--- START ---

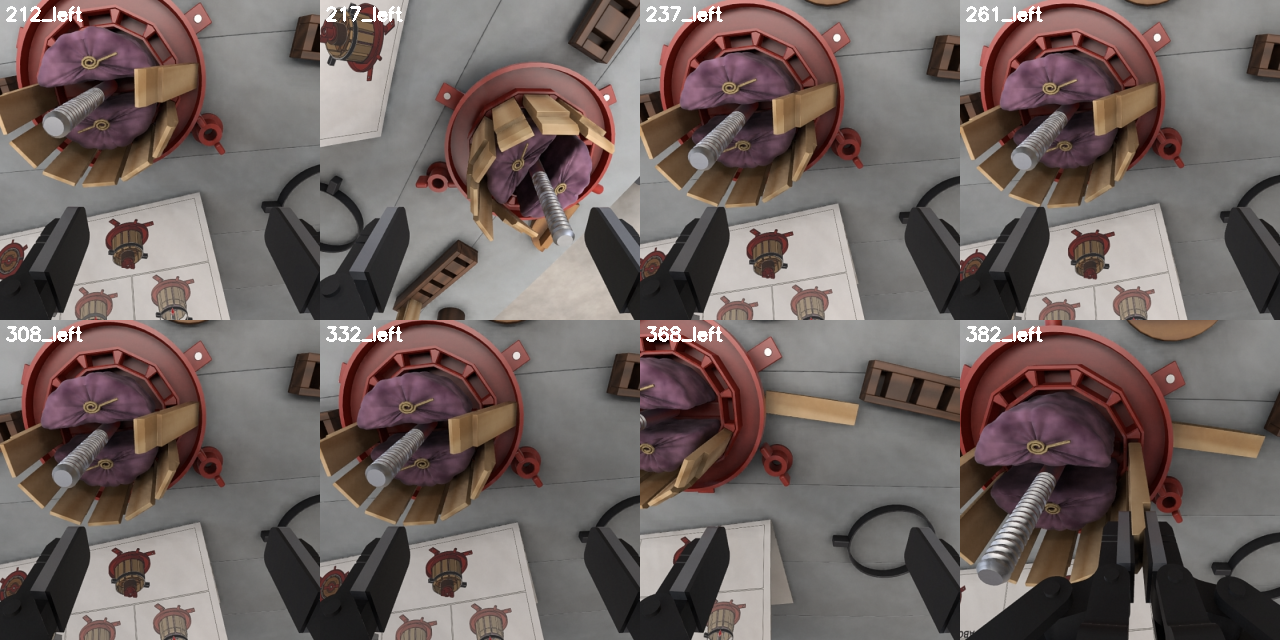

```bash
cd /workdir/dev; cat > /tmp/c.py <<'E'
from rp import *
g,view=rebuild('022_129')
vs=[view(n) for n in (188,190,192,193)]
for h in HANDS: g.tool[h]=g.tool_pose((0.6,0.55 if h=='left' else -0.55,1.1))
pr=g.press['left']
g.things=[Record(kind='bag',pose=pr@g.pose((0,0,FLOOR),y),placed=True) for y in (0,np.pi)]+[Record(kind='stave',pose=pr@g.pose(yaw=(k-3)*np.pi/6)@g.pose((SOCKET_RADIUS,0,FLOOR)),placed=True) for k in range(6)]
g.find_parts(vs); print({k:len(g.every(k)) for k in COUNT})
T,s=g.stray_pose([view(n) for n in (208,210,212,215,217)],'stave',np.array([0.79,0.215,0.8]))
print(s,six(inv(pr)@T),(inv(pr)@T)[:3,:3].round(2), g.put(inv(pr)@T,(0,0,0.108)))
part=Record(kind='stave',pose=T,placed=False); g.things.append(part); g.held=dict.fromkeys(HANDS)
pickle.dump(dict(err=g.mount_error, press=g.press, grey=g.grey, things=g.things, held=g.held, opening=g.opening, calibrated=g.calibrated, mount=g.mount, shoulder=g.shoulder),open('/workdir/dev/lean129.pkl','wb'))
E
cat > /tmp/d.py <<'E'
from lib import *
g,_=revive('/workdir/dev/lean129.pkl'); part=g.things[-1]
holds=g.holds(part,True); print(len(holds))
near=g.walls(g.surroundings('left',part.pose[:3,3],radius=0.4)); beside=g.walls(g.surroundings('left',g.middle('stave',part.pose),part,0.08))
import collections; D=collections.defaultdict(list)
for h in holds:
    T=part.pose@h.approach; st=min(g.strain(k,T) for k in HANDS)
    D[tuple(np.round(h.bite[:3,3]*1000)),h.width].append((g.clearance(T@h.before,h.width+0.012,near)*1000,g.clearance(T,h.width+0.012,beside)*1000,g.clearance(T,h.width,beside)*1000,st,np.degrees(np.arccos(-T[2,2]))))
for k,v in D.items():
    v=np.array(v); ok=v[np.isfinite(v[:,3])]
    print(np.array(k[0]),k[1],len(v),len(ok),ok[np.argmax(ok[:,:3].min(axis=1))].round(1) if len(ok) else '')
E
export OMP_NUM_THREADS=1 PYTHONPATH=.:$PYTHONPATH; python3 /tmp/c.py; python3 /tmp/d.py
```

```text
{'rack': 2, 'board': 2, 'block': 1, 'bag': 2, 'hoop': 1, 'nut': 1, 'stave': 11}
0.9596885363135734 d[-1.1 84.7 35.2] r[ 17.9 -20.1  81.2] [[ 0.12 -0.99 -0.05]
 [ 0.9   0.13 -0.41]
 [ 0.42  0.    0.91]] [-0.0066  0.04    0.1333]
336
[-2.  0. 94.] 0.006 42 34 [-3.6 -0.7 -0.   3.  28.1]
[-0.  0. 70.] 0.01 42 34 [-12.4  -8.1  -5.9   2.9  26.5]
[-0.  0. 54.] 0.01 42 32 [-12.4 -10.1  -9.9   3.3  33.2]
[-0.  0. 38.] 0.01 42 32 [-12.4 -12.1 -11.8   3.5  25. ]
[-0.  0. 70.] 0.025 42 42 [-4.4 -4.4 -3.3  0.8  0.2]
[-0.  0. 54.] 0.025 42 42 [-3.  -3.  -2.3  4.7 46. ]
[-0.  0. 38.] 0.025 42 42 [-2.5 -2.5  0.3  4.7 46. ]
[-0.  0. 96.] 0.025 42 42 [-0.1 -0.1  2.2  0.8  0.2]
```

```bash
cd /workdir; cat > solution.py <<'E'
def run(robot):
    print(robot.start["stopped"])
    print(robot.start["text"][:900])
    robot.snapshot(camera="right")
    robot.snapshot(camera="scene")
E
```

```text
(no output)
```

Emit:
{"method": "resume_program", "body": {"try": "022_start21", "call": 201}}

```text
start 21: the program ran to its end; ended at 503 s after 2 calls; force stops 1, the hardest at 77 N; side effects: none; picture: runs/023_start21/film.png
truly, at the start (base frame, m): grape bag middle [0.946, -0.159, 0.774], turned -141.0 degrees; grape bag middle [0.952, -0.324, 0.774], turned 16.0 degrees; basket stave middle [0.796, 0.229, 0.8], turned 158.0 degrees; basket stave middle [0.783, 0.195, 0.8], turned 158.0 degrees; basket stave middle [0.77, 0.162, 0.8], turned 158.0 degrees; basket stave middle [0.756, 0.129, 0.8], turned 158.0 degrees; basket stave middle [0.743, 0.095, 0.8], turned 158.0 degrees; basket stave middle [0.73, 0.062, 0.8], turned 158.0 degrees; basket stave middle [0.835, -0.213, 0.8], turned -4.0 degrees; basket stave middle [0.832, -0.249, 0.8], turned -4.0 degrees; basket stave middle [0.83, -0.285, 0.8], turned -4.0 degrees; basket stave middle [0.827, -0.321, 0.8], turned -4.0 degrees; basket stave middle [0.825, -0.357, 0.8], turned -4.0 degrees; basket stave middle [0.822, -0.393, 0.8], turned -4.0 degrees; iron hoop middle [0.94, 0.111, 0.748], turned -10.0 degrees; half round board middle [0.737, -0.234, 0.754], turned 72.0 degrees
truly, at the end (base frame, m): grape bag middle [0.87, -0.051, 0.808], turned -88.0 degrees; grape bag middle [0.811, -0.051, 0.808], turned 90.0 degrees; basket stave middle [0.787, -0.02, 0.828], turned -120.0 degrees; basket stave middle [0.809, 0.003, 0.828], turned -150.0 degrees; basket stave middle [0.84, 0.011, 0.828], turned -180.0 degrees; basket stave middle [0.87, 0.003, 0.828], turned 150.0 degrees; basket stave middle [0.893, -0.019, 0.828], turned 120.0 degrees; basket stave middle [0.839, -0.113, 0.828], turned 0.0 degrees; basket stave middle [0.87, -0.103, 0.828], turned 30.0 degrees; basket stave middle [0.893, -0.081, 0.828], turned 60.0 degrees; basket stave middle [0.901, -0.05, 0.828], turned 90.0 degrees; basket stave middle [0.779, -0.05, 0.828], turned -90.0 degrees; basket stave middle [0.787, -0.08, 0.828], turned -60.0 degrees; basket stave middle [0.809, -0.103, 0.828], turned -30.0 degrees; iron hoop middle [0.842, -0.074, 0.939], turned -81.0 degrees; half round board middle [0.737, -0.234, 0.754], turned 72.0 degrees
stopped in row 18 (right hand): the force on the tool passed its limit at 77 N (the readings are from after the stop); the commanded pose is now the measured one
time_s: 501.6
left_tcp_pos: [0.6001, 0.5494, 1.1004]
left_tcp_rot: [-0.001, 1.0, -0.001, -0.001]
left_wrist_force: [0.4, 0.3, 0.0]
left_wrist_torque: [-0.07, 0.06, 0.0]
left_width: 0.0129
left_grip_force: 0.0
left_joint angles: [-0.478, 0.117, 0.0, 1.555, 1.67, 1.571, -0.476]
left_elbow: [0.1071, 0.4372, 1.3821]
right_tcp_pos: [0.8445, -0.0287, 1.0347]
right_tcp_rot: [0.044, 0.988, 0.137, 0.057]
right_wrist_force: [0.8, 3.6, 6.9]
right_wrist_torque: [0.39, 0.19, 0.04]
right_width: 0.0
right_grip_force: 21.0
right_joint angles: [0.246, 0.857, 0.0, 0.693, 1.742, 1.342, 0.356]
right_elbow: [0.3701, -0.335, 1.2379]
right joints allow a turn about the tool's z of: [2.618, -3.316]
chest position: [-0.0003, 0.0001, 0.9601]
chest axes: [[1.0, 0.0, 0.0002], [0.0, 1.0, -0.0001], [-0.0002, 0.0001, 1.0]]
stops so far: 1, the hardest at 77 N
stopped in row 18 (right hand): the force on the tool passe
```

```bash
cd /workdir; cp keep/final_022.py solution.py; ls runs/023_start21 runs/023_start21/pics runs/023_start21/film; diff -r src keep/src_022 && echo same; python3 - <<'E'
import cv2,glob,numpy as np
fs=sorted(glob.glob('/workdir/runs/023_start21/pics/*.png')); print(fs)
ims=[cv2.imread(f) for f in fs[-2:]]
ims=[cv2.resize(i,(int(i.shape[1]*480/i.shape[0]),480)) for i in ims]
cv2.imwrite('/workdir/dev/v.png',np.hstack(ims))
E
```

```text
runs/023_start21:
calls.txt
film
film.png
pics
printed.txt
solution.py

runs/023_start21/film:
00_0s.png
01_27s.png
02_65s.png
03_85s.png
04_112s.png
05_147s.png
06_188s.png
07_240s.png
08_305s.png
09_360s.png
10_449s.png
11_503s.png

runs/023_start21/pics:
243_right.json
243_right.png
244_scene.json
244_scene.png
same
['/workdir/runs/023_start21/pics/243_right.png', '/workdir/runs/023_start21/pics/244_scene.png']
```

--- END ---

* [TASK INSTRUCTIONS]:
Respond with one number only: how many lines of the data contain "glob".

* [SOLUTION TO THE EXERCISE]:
2